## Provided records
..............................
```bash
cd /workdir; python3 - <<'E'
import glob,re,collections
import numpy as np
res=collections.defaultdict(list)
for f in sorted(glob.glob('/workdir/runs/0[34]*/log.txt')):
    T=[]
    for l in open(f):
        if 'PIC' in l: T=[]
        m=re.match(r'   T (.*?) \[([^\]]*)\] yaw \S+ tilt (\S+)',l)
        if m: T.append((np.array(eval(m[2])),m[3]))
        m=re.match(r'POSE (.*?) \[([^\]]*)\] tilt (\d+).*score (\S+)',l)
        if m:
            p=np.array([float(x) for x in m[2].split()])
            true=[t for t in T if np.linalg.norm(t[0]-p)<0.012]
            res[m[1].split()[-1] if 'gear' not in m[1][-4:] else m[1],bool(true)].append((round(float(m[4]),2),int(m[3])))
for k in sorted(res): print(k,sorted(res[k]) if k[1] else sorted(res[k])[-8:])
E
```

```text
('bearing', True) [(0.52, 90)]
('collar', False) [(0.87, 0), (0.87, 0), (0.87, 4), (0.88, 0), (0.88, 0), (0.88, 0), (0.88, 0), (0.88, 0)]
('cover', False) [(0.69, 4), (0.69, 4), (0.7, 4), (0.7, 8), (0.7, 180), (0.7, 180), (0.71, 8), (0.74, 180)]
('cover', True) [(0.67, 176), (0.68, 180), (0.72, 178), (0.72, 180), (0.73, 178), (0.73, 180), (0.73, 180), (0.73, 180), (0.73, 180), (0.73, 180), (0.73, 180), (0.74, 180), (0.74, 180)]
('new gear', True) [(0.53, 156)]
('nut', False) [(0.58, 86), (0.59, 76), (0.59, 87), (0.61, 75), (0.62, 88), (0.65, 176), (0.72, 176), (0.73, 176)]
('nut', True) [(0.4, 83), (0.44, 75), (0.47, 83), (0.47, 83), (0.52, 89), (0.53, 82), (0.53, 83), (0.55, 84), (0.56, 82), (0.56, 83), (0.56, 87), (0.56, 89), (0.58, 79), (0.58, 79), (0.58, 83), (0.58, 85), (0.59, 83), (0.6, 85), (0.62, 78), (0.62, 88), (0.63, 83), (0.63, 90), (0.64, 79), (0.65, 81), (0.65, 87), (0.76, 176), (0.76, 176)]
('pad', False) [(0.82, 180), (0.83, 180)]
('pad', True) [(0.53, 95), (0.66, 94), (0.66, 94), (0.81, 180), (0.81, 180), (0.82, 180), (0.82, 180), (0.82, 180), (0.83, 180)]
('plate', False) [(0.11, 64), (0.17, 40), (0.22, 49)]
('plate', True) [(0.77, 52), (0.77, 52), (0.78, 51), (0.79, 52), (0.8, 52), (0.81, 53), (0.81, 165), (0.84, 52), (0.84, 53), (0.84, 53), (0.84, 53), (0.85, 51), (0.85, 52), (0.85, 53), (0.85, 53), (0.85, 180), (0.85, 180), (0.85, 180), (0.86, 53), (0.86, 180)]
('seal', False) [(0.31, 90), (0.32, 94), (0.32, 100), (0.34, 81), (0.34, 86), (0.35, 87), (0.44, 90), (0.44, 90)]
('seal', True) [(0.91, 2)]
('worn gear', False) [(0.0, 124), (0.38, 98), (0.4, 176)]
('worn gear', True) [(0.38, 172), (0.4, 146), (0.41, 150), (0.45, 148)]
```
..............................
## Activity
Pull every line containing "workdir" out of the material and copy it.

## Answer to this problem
cd /workdir; python3 - <<'E'
for f in sorted(glob.glob('/workdir/runs/0[34]*/log.txt')):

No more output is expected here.